BI Speeds Coast Guard Operations

A business intelligence deployment lends a hand to the Coast Guard, whose duties demand increasingly rapid aerial response times and checks of vessels on ever-shorter notice.

InformationWeek Staff, Contributor

February 16, 2005

4 Min Read

Before the new century, the U.S. Coast Guard tracked critical aircraft maintenance information on two different, character-based systems that didn't talk to each other. So it's no surprise that the agency charged with policing U.S. shores wanted an integrated system, modern reporting tools, online analytical processing (OLAP), and better overall operational intelligence.

The Coast Guard flies 200 aircraft located at 26 air stations. Each plane generates a slew of detailed maintenance and logistics data critical to ensuring safety and performance. But running two legacy systems -- the AMMIS (Aviation Maintenance Management Information System), and ACMS (Aircraft Computerized Maintenance System) -- meant redundant data entry and limited intelligence output.

So the first job was to consolidate the data, which the agency did in the spring of 2000, moving it all into a single Computer Associates Ingres database. In addition, the Coast Guard replaced a paper-based flight operations system with an active server pages-based Electronic Aircraft Log system.

These were merely the preliminaries, setting the agency's air department on a course to better internal intelligence. The next step involved adding a business intelligence front end. BI software firm Cognos got the nod, and in April of 2003, a portal dubbed ALMIS (Aviation Logistic Management System) went online.

The interface is all Web-based, but the Internet was deemed too vulnerable to potential hacks, so ALMIS sits behind a firewall on an intranet. Over 6,000 users, ranging from senior officers to aircraft technicians, have access to the system. The Coast Guard credits it with saving the agency over $500,000 in its first year of deployment.

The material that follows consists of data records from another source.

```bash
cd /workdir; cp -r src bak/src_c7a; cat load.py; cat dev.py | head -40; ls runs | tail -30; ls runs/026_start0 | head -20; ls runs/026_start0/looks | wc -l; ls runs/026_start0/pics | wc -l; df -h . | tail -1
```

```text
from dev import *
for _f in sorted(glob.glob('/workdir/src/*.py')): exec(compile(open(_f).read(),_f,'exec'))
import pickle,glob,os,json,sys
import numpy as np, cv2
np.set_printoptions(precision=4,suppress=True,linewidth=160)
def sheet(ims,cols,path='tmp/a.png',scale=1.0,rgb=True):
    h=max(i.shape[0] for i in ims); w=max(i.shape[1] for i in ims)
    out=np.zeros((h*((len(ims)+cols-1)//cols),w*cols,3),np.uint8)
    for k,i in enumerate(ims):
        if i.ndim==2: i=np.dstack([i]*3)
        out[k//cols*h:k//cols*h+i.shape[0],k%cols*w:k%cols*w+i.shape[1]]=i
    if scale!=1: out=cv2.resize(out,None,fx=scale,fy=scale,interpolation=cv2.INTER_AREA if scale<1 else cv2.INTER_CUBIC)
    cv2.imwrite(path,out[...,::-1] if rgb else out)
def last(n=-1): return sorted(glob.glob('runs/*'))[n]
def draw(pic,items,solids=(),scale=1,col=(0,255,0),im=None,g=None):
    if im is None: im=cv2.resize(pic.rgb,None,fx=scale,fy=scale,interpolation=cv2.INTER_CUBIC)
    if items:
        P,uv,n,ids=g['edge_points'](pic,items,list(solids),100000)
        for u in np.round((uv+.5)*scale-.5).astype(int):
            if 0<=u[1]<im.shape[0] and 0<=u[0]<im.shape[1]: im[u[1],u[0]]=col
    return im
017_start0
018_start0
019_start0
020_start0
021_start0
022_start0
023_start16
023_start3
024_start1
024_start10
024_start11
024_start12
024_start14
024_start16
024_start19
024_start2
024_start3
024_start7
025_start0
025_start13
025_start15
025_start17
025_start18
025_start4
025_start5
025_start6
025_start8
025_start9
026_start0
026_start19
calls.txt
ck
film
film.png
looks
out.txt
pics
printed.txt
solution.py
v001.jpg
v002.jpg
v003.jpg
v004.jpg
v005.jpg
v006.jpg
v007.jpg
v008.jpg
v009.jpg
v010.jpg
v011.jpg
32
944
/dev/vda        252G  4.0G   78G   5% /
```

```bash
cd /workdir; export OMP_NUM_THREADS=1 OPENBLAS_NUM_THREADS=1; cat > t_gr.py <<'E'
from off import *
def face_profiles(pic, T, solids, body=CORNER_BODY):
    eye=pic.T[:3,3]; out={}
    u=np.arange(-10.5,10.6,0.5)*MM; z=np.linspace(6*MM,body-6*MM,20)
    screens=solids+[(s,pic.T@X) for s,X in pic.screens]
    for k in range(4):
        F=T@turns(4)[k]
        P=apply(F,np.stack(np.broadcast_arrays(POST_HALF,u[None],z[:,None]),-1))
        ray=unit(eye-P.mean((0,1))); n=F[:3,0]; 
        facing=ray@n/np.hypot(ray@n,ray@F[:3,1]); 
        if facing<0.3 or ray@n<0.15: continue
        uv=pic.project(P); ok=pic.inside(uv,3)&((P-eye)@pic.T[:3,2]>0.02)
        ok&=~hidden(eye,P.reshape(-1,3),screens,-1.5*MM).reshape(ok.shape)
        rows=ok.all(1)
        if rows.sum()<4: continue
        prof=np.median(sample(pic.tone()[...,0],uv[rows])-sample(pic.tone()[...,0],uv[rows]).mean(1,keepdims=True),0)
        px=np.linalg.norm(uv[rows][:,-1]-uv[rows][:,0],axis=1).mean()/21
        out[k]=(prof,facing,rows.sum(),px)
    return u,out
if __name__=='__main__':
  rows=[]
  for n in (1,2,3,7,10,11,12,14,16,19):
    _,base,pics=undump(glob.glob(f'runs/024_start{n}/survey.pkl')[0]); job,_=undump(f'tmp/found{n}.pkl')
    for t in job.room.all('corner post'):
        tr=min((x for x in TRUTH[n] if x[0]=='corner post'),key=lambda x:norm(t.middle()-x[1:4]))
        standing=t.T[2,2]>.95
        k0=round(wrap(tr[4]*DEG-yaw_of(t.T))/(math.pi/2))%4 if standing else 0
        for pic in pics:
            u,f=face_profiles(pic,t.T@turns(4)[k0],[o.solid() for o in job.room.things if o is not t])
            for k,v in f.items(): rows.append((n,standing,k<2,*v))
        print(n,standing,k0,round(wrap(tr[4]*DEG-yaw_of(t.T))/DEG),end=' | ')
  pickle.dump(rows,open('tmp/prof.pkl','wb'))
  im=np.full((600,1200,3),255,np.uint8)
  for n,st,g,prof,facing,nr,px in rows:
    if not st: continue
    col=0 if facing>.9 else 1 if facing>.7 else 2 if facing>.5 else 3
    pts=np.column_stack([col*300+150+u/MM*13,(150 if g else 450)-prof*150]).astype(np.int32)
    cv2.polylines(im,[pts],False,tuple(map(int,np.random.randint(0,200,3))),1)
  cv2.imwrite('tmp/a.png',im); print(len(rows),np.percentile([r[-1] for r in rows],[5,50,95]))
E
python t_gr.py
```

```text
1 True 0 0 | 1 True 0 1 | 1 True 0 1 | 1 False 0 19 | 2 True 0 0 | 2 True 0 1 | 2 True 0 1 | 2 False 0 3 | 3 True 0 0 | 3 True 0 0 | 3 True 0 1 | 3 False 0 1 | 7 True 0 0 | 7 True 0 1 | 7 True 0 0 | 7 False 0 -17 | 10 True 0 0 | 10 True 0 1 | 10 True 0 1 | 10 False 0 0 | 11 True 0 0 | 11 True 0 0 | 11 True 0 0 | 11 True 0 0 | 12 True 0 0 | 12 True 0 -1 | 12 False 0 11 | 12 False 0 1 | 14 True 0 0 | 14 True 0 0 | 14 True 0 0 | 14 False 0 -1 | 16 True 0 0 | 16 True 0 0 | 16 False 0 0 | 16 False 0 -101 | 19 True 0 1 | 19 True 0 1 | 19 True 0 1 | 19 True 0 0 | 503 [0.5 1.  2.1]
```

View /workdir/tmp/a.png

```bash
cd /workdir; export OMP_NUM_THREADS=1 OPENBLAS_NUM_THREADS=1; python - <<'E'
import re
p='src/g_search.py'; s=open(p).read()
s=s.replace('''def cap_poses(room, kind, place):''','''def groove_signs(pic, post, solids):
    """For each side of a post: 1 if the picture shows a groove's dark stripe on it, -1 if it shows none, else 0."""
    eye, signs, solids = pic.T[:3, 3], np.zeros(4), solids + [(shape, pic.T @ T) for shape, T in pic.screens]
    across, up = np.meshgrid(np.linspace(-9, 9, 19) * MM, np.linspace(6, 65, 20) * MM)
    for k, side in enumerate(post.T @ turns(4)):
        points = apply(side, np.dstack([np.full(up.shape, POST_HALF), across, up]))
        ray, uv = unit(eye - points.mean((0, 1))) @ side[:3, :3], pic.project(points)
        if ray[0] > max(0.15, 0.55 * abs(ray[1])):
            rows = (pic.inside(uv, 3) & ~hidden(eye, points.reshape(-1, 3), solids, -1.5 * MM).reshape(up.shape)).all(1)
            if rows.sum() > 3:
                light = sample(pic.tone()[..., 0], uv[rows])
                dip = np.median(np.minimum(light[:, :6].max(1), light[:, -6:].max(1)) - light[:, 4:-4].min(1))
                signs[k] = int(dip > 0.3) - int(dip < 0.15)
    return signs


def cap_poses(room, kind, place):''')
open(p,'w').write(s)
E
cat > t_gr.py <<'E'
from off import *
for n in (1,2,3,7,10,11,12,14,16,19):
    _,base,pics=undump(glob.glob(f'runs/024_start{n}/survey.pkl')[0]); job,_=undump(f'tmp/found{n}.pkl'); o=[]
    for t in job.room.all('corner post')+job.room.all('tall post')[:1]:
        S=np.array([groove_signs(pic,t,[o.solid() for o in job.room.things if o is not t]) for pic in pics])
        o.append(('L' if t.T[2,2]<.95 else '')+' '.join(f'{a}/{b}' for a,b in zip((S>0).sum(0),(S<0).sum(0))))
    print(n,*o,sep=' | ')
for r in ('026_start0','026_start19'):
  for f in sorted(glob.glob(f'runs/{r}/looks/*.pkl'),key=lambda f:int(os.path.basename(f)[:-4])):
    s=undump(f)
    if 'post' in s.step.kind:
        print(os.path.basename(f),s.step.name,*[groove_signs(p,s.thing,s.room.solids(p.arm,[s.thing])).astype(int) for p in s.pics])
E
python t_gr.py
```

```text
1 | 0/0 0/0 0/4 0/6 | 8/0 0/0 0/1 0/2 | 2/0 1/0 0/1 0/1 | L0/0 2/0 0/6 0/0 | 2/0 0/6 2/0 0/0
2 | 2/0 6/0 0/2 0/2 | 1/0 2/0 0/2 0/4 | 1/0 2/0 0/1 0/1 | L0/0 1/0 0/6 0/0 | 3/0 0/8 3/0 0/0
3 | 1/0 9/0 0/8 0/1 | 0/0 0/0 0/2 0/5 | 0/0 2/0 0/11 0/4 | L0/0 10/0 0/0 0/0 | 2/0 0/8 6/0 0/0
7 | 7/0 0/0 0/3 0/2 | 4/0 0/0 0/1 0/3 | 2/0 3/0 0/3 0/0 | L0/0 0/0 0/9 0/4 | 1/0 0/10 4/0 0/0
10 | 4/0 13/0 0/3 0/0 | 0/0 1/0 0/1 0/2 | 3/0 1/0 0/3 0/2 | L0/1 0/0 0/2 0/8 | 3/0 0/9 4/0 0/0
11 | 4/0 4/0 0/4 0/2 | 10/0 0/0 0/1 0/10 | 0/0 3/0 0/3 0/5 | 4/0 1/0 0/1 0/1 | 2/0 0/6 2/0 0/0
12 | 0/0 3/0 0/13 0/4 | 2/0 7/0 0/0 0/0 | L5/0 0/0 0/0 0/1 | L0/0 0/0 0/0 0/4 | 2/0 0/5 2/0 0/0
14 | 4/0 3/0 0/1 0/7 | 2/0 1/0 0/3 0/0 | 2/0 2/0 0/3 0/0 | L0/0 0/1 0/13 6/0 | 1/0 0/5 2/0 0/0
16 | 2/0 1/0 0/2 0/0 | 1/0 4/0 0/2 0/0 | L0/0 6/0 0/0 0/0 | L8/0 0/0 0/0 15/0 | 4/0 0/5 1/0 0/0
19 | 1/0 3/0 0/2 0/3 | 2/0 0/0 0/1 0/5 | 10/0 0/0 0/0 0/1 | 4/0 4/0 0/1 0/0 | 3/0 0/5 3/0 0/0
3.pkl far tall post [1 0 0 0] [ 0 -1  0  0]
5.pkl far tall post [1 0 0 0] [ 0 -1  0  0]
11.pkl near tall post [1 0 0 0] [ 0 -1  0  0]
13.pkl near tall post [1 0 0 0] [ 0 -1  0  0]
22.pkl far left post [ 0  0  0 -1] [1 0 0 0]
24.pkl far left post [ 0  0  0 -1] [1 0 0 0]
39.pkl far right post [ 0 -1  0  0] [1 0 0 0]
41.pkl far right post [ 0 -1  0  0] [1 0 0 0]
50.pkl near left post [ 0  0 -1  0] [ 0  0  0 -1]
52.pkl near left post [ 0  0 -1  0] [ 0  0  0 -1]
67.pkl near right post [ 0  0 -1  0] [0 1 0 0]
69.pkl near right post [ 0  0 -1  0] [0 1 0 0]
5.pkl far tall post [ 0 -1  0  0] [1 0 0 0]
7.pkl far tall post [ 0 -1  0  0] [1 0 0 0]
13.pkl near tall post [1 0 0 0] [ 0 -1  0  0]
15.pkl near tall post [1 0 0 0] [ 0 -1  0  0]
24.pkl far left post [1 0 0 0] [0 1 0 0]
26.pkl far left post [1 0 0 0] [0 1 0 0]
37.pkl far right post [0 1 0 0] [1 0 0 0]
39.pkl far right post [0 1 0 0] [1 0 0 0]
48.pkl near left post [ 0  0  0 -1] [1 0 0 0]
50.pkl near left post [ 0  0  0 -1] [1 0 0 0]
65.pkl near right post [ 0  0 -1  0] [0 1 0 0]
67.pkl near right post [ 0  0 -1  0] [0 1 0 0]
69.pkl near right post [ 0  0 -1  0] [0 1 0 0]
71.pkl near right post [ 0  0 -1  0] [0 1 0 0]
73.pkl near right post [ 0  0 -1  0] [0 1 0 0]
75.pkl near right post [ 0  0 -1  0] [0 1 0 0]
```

The initial savings came from a more transparent supply chain. If a part is on order, for example, a technician can track every step of the order process electronically. Once the part ships, the interface displays a button that will pull up the FedEx tracking site with the way bill number for the part. The increased visibility makes for more efficient planning of flight and maintenance schedules. Underlying the system is Cognos Upfront, the Web portal piece in Cognos Series 7. Cognos PowerPlay builds the data cubes necessary for analysis, while the vendor's Impromptu technology generates reports.

As more and more historical data is captured, the OLAP capabilities of PowerPlay become more important, according to Steve Shrum, Information Systems Engineer with RS Information Systems, the contractor charged with running the system. In February, Shrum and his associates rolled out ALMIS Analytics. "We can now forecast demand on inventory 12 to 24 months out," says Shrum. "This makes us more efficient and better stewards of the taxpayer's dollar."

The system was first deployed on the Coast Guard's new, unified, transactional database, but Shrum says performance issues forced a change. In early 2004, a high volume replication system from Dutch IT vendor PSB went into action, moving data into a separate reporting system. The data, Shrum says, stays in near real-time currency, being, on average, about five minutes old.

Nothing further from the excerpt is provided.